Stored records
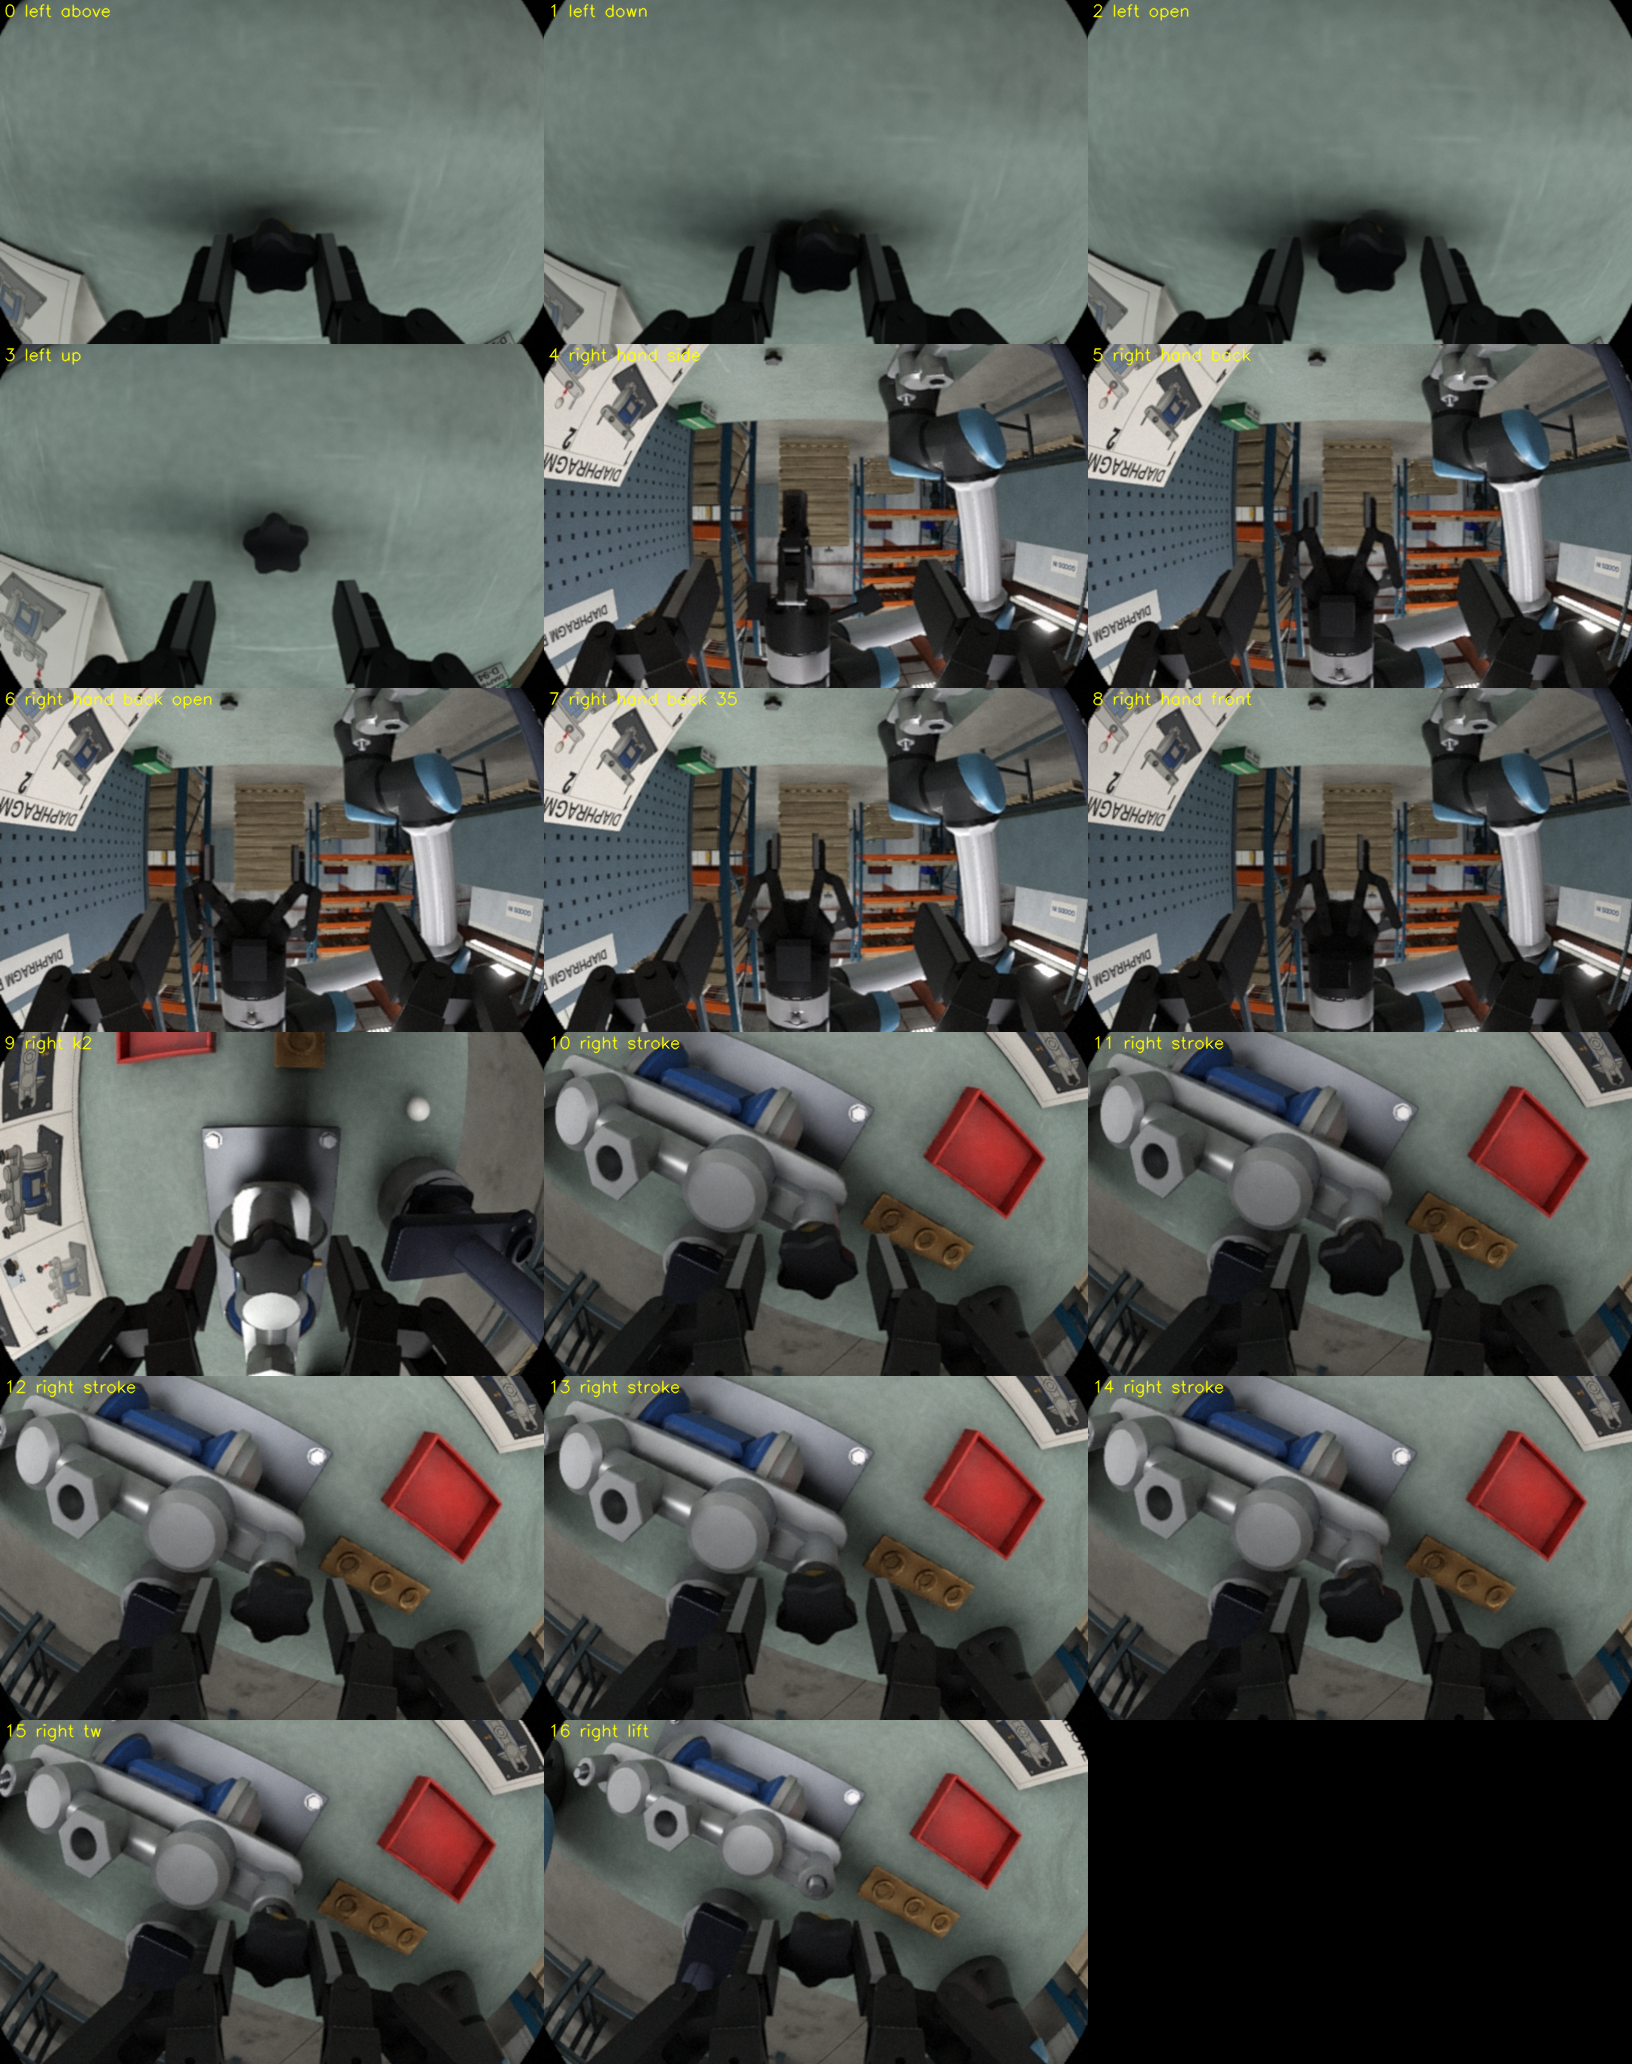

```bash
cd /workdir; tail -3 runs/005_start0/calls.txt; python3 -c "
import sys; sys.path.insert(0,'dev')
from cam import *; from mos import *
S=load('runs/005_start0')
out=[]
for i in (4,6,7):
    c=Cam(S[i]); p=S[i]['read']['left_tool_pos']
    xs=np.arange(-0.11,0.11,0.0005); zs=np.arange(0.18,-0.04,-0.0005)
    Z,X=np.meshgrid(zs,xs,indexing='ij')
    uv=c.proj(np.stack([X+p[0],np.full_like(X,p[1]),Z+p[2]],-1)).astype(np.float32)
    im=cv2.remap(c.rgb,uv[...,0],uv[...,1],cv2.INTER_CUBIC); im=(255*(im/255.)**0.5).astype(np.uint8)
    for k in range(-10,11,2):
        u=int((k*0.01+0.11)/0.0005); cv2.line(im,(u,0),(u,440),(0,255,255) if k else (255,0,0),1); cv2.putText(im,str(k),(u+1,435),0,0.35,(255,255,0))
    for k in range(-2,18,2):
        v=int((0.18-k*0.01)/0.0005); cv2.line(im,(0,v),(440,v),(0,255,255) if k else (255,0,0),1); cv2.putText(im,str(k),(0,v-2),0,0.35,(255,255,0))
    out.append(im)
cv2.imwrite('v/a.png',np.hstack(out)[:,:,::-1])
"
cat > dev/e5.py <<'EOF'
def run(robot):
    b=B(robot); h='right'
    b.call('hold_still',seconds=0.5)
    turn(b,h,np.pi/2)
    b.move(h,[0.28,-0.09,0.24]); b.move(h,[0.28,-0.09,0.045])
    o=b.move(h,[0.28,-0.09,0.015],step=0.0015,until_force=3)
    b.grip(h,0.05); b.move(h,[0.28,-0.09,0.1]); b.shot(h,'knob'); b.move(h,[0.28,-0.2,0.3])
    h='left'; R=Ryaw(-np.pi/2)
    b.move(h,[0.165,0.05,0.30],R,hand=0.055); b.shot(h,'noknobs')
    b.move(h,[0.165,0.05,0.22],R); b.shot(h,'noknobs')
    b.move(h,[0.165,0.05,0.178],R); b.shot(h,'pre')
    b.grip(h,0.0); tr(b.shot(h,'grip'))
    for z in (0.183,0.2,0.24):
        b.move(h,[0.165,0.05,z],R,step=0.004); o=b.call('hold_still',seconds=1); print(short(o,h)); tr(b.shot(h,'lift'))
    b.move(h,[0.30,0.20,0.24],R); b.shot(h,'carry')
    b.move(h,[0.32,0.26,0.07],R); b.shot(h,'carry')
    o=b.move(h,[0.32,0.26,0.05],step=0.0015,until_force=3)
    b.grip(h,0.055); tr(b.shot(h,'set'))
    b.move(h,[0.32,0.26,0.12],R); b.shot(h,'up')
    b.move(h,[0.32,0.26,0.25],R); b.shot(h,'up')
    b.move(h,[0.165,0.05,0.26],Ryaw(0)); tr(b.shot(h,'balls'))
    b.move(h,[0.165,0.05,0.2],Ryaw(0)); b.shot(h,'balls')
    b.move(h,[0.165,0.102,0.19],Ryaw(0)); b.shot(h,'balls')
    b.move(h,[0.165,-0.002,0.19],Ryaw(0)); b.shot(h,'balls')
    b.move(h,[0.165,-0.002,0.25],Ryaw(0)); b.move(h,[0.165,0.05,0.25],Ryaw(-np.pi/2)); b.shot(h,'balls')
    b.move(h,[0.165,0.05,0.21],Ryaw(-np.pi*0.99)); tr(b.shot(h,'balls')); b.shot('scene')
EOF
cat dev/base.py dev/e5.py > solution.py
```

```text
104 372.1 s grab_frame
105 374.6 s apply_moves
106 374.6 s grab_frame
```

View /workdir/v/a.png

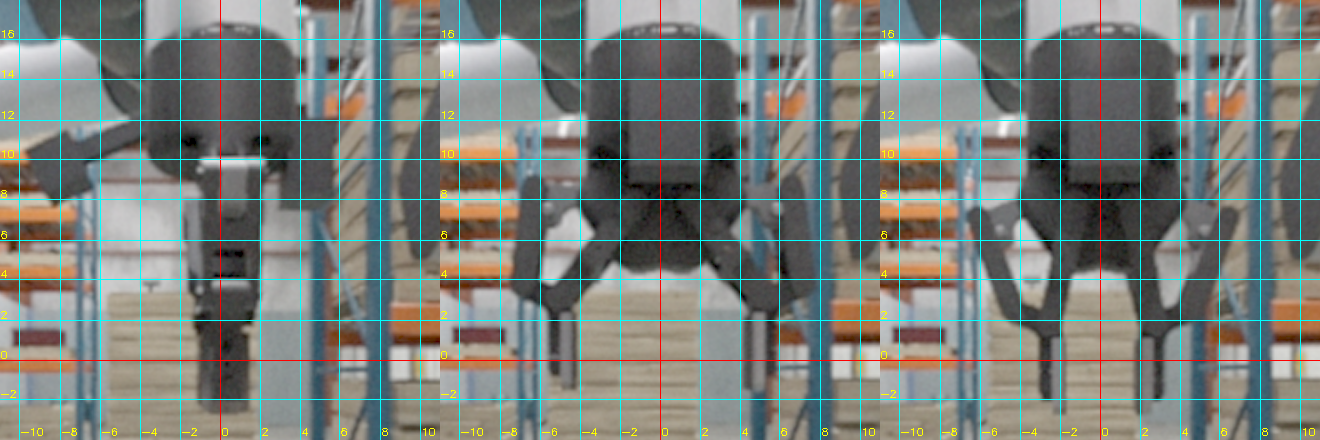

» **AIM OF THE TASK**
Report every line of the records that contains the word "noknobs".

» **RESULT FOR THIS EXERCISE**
    b.move(h,[0.165,0.05,0.30],R,hand=0.055); b.shot(h,'noknobs')
    b.move(h,[0.165,0.05,0.22],R); b.shot(h,'noknobs')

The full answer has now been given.